Semi-Supervised Multi-Label Feature Selection with Consistent Sparse Graph Learning
Zhong, Yan, Wu, Xingyu, Zhao, Xinping, Zhang, Li, Song, Xinyuan, Shi, Lei, Jiang, Bingbing
In practical domains, high-dimensional data are usually associated with diverse semantic labels, whereas traditional feature selection methods are designed for single-label data. Moreover, existing multi-label methods encounter two main challenges in semi-supervised scenarios: (1). Most semi-supervised methods fail to evaluate the label correlations without enough labeled samples, which are the critical information of multi-label feature selection, making label-specific features discarded. (2). The similarity graph structure directly derived from the original feature space is suboptimal for multi-label problems in existing graph-based methods, leading to unreliable soft labels and degraded feature selection performance. To overcome them, we propose a consistent sparse graph learning method for multi-label semi-supervised feature selection (SGMFS), which can enhance the feature selection performance by maintaining space consistency and learning label correlations in semi-supervised scenarios. Specifically, for Challenge (1), SGMFS learns a low-dimensional and independent label subspace from the projected features, which can compatibly cross multiple labels and effectively achieve the label correlations.
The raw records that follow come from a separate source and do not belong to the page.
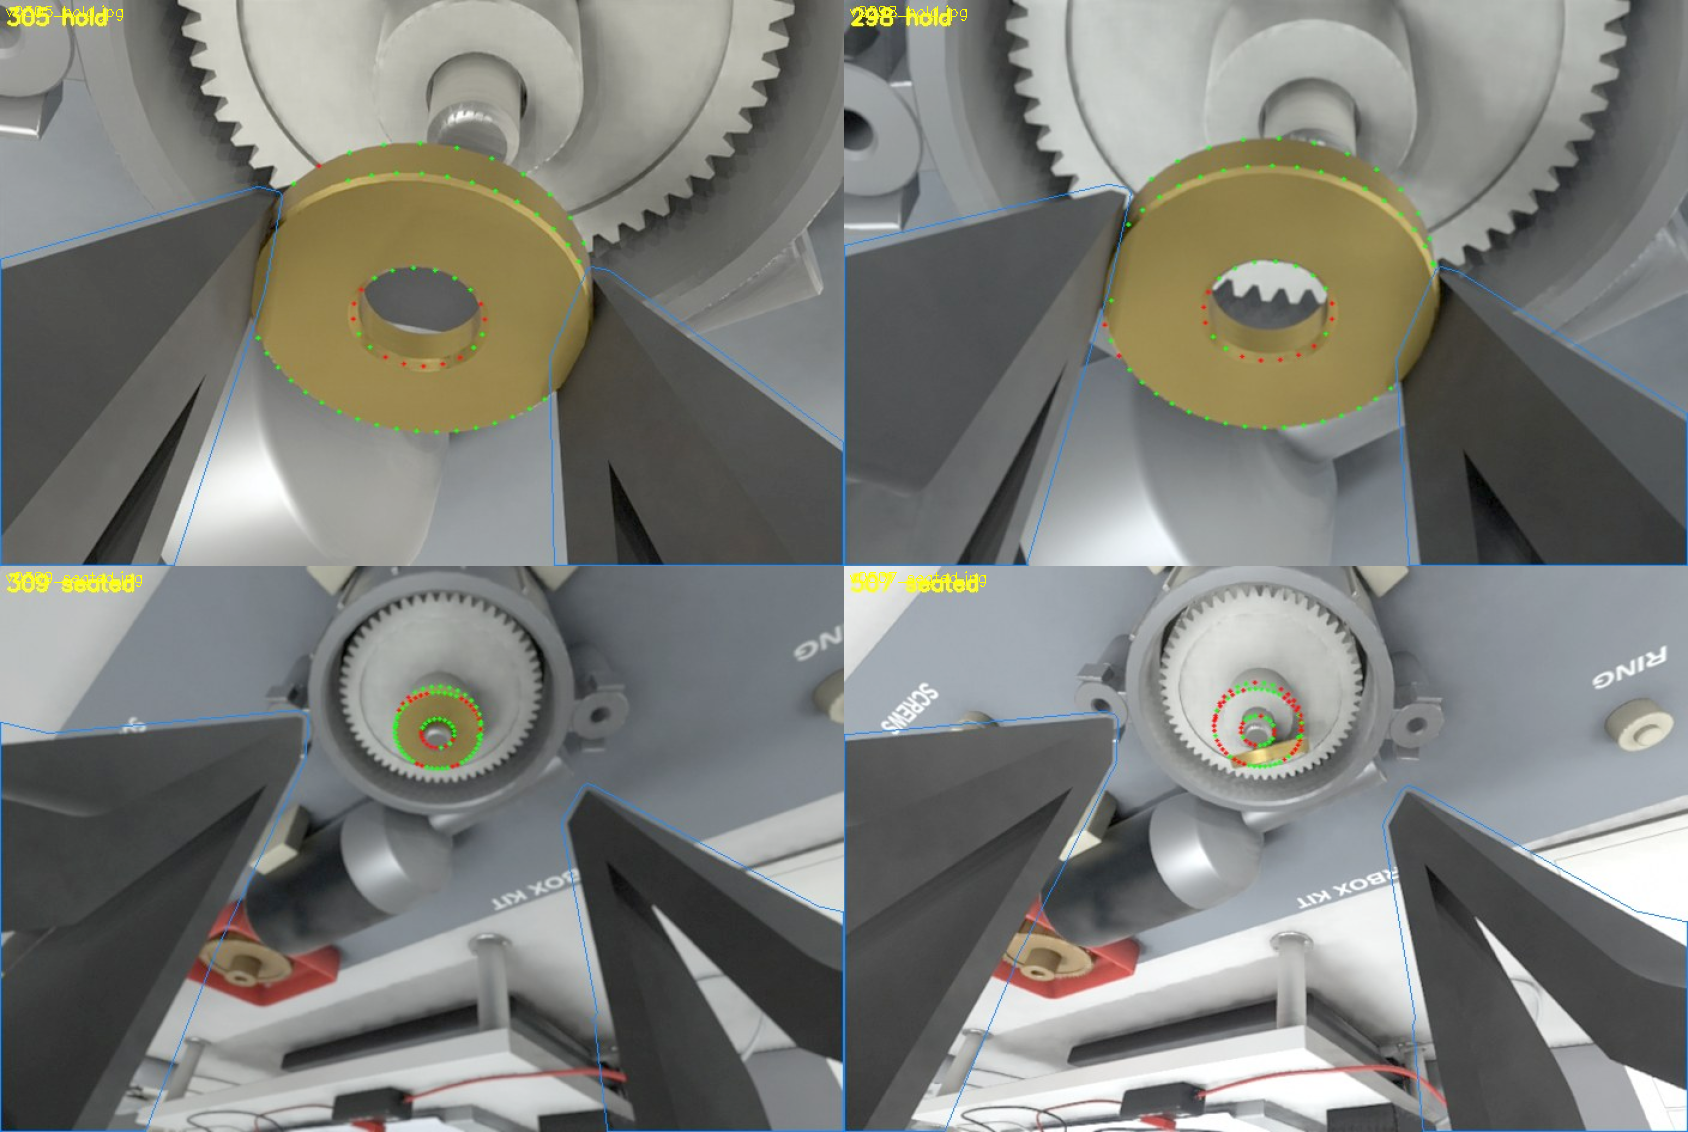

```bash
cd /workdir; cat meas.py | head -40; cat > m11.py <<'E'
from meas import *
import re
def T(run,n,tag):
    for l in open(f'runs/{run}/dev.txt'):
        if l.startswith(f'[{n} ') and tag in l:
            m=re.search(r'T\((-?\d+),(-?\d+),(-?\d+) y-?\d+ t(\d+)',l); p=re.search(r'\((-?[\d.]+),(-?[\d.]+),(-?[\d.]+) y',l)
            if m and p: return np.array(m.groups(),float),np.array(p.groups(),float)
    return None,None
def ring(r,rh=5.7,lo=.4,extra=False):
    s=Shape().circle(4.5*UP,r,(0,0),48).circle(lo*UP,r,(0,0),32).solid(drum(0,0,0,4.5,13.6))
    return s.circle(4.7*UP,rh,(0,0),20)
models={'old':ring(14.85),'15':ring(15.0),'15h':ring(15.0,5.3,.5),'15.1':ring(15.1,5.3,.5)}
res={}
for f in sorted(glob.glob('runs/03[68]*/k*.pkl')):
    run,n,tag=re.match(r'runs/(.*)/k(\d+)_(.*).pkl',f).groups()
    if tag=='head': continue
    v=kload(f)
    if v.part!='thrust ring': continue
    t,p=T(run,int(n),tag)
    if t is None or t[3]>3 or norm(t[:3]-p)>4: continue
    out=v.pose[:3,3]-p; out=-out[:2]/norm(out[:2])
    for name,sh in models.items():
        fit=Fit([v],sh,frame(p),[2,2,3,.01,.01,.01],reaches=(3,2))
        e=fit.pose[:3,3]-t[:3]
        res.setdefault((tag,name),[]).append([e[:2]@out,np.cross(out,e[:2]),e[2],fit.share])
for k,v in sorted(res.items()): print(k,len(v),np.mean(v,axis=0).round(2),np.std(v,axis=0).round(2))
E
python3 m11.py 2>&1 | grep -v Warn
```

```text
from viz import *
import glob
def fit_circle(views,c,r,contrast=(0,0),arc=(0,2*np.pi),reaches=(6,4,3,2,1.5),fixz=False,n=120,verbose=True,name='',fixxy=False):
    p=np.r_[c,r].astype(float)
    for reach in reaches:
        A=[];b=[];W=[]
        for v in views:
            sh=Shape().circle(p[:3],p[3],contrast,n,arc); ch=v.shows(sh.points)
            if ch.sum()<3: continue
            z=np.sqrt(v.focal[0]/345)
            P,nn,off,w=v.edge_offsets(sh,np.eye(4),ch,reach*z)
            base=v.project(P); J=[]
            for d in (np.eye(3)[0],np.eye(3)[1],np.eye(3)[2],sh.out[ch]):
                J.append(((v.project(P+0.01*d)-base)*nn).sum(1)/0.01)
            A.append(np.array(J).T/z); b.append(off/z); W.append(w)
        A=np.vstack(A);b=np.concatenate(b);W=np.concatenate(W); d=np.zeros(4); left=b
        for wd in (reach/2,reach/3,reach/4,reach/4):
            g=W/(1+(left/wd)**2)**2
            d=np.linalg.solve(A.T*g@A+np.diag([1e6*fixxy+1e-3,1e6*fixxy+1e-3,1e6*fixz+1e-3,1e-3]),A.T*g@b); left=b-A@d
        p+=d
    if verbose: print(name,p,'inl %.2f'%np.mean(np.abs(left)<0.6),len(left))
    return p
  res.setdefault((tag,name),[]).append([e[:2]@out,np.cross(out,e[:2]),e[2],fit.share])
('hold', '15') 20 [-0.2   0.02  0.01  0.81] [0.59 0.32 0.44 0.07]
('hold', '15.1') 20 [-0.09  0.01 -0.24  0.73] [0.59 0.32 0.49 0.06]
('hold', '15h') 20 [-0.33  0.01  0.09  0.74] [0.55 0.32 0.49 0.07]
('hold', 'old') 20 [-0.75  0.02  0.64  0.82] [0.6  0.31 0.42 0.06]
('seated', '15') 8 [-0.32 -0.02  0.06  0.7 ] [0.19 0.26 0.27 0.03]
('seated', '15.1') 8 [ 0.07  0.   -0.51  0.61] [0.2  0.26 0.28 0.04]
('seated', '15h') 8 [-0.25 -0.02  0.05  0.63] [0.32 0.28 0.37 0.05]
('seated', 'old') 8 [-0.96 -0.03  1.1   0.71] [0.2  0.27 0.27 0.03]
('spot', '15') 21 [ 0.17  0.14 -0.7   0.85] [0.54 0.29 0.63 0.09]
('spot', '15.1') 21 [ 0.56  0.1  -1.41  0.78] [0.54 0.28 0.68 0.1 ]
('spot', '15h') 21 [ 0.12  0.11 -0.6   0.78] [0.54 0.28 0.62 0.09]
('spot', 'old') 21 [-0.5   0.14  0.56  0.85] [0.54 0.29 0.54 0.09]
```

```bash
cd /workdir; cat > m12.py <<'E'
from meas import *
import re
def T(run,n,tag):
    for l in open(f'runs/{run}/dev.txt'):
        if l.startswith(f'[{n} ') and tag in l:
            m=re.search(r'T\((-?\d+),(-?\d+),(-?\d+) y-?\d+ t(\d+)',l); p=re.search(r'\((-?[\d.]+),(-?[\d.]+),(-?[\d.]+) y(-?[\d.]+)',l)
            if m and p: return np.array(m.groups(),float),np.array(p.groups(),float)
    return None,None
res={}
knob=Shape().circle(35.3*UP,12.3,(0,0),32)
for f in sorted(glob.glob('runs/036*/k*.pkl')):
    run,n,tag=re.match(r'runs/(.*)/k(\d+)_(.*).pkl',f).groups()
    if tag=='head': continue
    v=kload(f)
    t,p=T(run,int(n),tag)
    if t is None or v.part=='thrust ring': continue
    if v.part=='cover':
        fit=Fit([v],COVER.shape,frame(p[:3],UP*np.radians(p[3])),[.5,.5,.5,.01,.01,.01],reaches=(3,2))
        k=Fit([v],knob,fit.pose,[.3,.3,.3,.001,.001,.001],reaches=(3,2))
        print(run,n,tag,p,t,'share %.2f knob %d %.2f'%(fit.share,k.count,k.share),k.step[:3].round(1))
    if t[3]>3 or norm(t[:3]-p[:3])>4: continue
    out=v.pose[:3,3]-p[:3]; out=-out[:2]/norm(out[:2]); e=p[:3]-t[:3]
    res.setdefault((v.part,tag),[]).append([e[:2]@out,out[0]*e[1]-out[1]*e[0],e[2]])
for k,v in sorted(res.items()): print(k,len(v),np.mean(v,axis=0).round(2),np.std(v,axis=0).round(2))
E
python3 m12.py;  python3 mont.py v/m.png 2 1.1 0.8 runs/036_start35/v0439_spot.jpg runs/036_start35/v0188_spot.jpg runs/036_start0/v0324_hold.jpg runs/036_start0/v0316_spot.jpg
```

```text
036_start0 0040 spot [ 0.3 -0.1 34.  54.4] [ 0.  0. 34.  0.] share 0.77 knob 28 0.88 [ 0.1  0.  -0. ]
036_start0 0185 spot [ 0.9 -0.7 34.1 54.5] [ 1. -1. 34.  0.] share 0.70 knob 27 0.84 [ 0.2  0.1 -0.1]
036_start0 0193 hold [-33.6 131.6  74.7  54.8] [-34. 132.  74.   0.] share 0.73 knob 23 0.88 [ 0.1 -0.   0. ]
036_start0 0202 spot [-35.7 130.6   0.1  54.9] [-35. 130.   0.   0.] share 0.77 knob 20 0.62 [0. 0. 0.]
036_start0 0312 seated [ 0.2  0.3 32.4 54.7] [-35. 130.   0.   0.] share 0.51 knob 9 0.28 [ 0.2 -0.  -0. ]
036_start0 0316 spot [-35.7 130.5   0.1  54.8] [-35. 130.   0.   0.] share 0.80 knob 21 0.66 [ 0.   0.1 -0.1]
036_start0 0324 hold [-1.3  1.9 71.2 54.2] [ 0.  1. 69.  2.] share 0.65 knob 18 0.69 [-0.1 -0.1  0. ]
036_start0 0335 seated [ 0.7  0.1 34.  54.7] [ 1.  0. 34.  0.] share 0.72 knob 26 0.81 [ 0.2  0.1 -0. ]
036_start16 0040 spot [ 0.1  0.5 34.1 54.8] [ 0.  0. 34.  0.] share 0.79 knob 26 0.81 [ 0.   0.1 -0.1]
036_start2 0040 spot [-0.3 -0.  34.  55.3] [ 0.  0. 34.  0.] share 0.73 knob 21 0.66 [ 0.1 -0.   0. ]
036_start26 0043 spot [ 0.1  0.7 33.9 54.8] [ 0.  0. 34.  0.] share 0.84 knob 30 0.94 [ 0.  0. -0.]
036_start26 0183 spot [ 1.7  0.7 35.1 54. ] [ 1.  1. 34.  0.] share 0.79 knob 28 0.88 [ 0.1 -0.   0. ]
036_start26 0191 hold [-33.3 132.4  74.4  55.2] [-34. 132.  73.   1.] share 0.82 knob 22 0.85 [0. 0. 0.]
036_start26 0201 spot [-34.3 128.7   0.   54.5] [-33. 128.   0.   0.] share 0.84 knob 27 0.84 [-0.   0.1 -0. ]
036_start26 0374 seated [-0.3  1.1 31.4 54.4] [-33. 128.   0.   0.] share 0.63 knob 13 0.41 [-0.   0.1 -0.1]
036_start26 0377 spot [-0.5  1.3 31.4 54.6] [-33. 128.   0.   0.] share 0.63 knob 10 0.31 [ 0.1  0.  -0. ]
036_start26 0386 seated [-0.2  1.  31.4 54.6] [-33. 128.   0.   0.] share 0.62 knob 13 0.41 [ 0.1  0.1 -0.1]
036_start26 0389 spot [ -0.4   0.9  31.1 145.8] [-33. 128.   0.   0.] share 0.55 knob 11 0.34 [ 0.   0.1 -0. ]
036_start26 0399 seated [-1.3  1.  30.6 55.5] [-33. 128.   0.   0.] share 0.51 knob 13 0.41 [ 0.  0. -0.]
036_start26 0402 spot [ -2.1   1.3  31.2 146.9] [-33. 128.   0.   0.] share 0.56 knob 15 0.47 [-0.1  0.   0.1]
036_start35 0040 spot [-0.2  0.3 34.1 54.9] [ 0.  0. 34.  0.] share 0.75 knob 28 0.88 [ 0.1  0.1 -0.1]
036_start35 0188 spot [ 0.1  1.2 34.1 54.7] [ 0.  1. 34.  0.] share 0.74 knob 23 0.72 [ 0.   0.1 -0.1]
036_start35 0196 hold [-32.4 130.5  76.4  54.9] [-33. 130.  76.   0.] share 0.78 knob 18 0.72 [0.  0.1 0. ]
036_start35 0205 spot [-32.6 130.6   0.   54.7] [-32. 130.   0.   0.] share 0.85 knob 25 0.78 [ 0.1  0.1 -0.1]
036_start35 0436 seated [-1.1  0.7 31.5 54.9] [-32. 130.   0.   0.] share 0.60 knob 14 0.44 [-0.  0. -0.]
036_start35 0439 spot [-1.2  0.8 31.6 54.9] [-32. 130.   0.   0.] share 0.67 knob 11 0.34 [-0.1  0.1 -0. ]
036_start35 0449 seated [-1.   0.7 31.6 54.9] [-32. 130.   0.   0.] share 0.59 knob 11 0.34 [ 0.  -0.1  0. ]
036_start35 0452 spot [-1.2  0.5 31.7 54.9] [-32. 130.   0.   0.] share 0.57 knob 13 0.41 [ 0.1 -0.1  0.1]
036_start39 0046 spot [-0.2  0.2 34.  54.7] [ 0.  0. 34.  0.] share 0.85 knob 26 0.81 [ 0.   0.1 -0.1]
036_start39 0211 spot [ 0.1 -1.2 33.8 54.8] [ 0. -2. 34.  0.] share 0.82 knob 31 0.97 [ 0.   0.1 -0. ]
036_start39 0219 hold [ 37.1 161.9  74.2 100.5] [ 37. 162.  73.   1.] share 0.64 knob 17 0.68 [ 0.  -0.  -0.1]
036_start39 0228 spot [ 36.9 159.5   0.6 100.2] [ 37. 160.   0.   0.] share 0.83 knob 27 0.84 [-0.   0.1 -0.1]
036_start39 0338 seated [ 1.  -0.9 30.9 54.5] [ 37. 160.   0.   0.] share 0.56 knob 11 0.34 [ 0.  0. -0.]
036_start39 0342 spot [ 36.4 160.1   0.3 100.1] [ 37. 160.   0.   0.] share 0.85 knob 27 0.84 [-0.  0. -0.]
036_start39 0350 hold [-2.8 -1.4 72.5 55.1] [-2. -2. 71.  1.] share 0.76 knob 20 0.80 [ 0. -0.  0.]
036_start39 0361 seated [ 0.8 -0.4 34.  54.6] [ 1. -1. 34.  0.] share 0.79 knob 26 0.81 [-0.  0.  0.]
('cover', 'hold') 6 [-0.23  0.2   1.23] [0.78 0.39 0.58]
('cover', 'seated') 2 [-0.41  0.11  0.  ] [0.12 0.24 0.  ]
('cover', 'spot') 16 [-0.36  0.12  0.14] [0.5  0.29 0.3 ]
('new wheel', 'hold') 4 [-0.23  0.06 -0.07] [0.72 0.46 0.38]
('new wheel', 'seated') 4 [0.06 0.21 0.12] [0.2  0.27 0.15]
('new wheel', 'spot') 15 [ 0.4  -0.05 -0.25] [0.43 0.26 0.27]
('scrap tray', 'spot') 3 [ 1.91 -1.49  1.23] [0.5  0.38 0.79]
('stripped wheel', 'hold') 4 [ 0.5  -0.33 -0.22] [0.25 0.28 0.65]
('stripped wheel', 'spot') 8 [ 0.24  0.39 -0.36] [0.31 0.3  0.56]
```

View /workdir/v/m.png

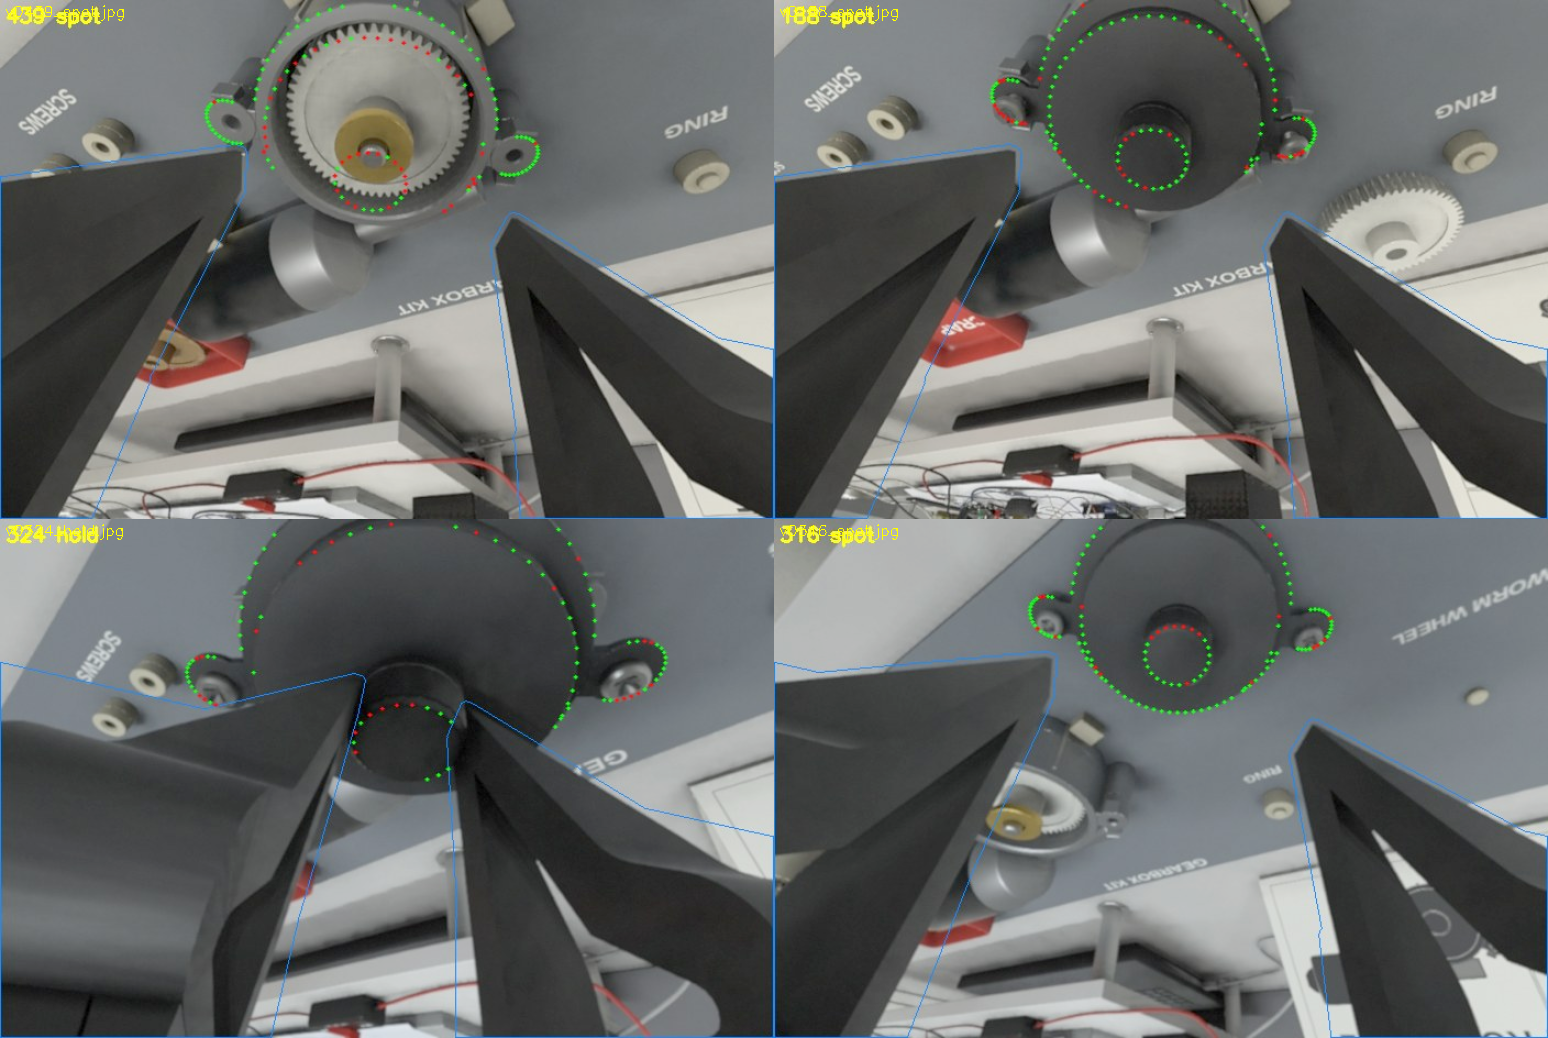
For Challenge (2), instead of constructing a fixed similarity graph for semi-supervised learning, SGMFS thoroughly explores the intrinsic structure of the data by performing sparse reconstruction of samples in both the label space and the learned subspace simultaneously. In this way, the similarity graph can be adaptively learned to maintain the consistency between label space and the learned subspace, which can promote propagating proper soft labels for unlabeled samples, facilitating the ultimate feature selection. An effective solution with fast convergence is designed to optimize the objective function. Extensive experiments validate the superiority of SGMFS.